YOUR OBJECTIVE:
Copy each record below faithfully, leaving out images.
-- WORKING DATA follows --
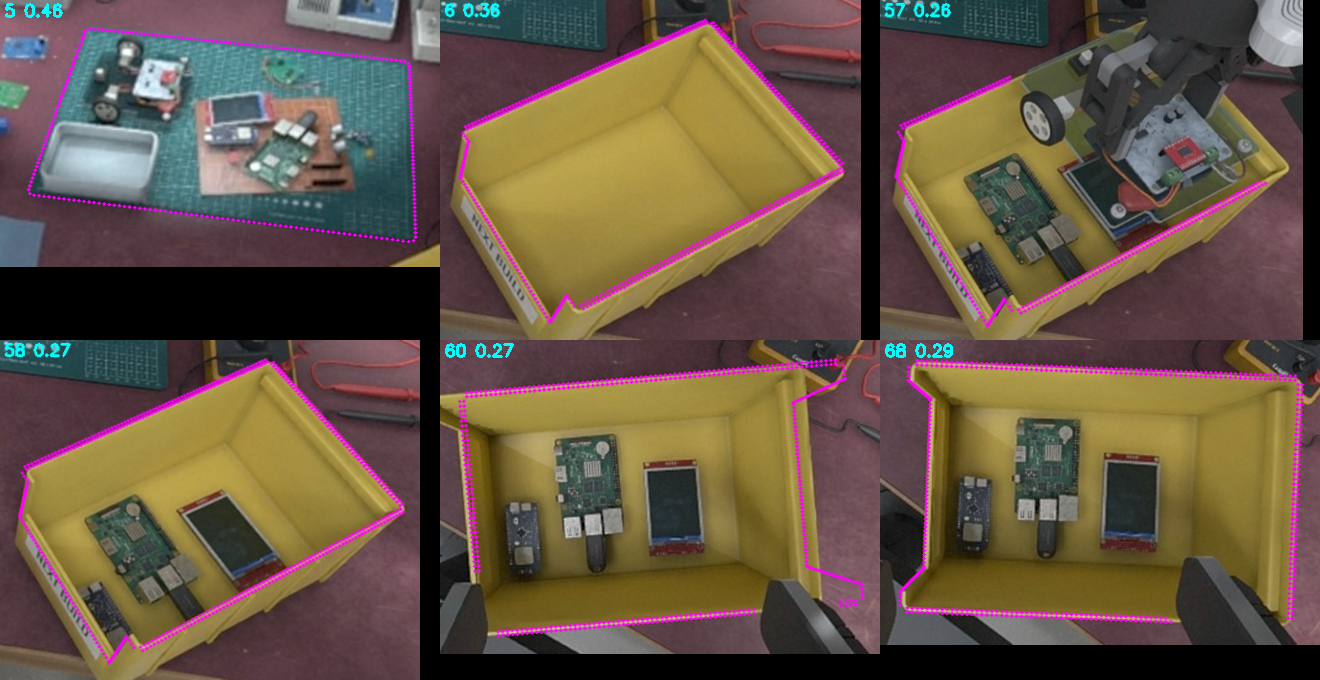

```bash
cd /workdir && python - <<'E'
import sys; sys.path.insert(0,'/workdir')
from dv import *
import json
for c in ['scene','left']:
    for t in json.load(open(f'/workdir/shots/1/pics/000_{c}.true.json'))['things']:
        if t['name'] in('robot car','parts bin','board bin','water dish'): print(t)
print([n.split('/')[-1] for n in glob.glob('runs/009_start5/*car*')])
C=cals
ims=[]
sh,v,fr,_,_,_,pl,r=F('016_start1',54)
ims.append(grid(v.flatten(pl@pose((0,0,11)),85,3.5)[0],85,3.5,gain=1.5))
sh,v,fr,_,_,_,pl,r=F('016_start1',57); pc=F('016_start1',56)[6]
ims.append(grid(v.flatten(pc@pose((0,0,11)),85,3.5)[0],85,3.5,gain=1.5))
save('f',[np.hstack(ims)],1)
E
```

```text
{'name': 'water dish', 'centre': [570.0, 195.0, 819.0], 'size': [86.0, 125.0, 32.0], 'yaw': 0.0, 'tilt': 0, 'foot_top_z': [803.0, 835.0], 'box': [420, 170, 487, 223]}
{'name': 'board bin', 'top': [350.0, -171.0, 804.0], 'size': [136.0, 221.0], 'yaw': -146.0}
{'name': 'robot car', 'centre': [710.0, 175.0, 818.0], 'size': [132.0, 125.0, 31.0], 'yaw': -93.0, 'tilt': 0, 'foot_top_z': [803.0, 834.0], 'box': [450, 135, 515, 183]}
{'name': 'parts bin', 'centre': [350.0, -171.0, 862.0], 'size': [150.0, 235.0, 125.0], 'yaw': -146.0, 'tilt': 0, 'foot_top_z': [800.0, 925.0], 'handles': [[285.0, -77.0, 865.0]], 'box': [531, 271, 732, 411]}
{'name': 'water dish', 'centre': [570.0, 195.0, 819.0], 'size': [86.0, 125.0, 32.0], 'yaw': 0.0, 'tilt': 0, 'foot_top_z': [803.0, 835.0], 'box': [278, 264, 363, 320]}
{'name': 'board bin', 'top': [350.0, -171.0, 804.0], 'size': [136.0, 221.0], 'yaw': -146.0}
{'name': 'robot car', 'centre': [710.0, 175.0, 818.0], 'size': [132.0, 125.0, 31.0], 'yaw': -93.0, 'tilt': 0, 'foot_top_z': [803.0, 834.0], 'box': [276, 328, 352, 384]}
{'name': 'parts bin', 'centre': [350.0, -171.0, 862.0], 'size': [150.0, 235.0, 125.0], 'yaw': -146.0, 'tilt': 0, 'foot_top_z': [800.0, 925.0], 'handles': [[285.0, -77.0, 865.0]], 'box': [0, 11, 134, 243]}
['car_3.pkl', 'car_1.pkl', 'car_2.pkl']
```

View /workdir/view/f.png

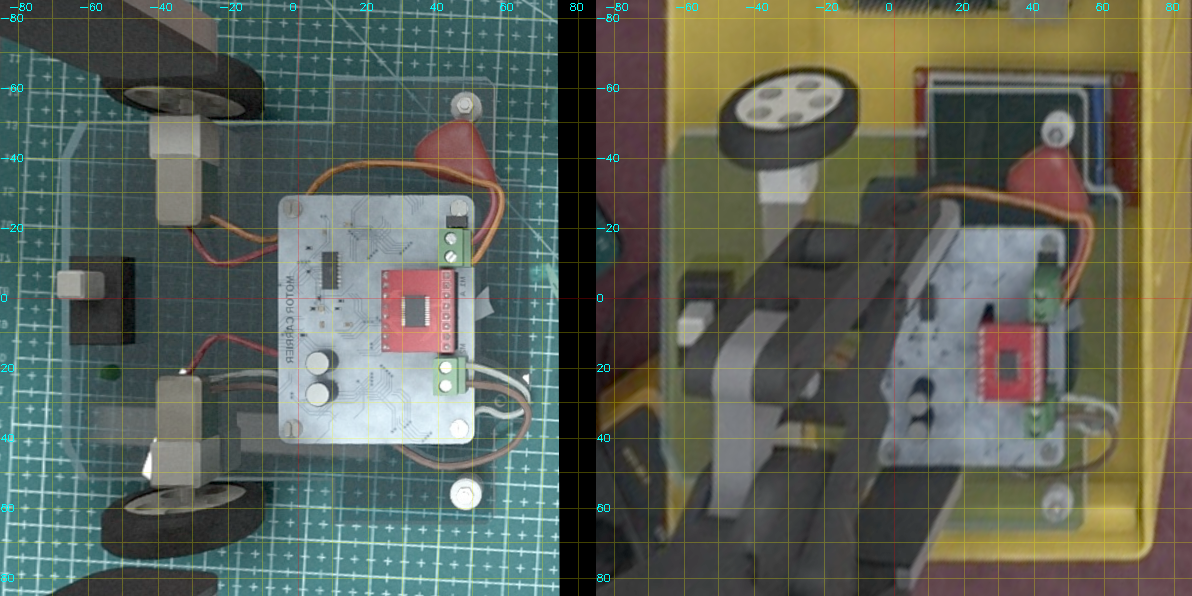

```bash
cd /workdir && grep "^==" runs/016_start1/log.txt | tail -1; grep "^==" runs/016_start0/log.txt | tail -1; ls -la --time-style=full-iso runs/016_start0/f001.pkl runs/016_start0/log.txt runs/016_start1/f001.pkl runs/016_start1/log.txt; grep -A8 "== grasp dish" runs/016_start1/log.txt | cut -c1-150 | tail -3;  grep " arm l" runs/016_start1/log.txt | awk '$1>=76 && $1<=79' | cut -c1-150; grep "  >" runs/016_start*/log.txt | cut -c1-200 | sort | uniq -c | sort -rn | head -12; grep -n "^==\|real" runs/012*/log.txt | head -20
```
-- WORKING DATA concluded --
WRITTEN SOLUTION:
```bash
cd /workdir && python - <<'E'
import sys; sys.path.insert(0,'/workdir')
from dv import *
import json
for c in ['scene','left']:
    for t in json.load(open(f'/workdir/shots/1/pics/000_{c}.true.json'))['things']:
        if t['name'] in('robot car','parts bin','board bin','water dish'): print(t)
print([n.split('/')[-1] for n in glob.glob('runs/009_start5/*car*')])
C=cals
ims=[]
sh,v,fr,_,_,_,pl,r=F('016_start1',54)
ims.append(grid(v.flatten(pl@pose((0,0,11)),85,3.5)[0],85,3.5,gain=1.5))
sh,v,fr,_,_,_,pl,r=F('016_start1',57); pc=F('016_start1',56)[6]
ims.append(grid(v.flatten(pc@pose((0,0,11)),85,3.5)[0],85,3.5,gain=1.5))
save('f',[np.hstack(ims)],1)
E
```

```text
{'name': 'water dish', 'centre': [570.0, 195.0, 819.0], 'size': [86.0, 125.0, 32.0], 'yaw': 0.0, 'tilt': 0, 'foot_top_z': [803.0, 835.0], 'box': [420, 170, 487, 223]}
{'name': 'board bin', 'top': [350.0, -171.0, 804.0], 'size': [136.0, 221.0], 'yaw': -146.0}
{'name': 'robot car', 'centre': [710.0, 175.0, 818.0], 'size': [132.0, 125.0, 31.0], 'yaw': -93.0, 'tilt': 0, 'foot_top_z': [803.0, 834.0], 'box': [450, 135, 515, 183]}
{'name': 'parts bin', 'centre': [350.0, -171.0, 862.0], 'size': [150.0, 235.0, 125.0], 'yaw': -146.0, 'tilt': 0, 'foot_top_z': [800.0, 925.0], 'handles': [[285.0, -77.0, 865.0]], 'box': [531, 271, 732, 411]}
{'name': 'water dish', 'centre': [570.0, 195.0, 819.0], 'size': [86.0, 125.0, 32.0], 'yaw': 0.0, 'tilt': 0, 'foot_top_z': [803.0, 835.0], 'box': [278, 264, 363, 320]}
{'name': 'board bin', 'top': [350.0, -171.0, 804.0], 'size': [136.0, 221.0], 'yaw': -146.0}
{'name': 'robot car', 'centre': [710.0, 175.0, 818.0], 'size': [132.0, 125.0, 31.0], 'yaw': -93.0, 'tilt': 0, 'foot_top_z': [803.0, 834.0], 'box': [276, 328, 352, 384]}
{'name': 'parts bin', 'centre': [350.0, -171.0, 862.0], 'size': [150.0, 235.0, 125.0], 'yaw': -146.0, 'tilt': 0, 'foot_top_z': [800.0, 925.0], 'handles': [[285.0, -77.0, 865.0]], 'box': [0, 11, 134, 243]}
['car_3.pkl', 'car_1.pkl', 'car_2.pkl']
```

View /workdir/view/f.png


```bash
cd /workdir && grep "^==" runs/016_start1/log.txt | tail -1; grep "^==" runs/016_start0/log.txt | tail -1; ls -la --time-style=full-iso runs/016_start0/f001.pkl runs/016_start0/log.txt runs/016_start1/f001.pkl runs/016_start1/log.txt; grep -A8 "== grasp dish" runs/016_start1/log.txt | cut -c1-150 | tail -3;  grep " arm l" runs/016_start1/log.txt | awk '$1>=76 && $1<=79' | cut -c1-150; grep "  >" runs/016_start*/log.txt | cut -c1-200 | sort | uniq -c | sort -rn | head -12; grep -n "^==\|real" runs/012*/log.txt | head -20
```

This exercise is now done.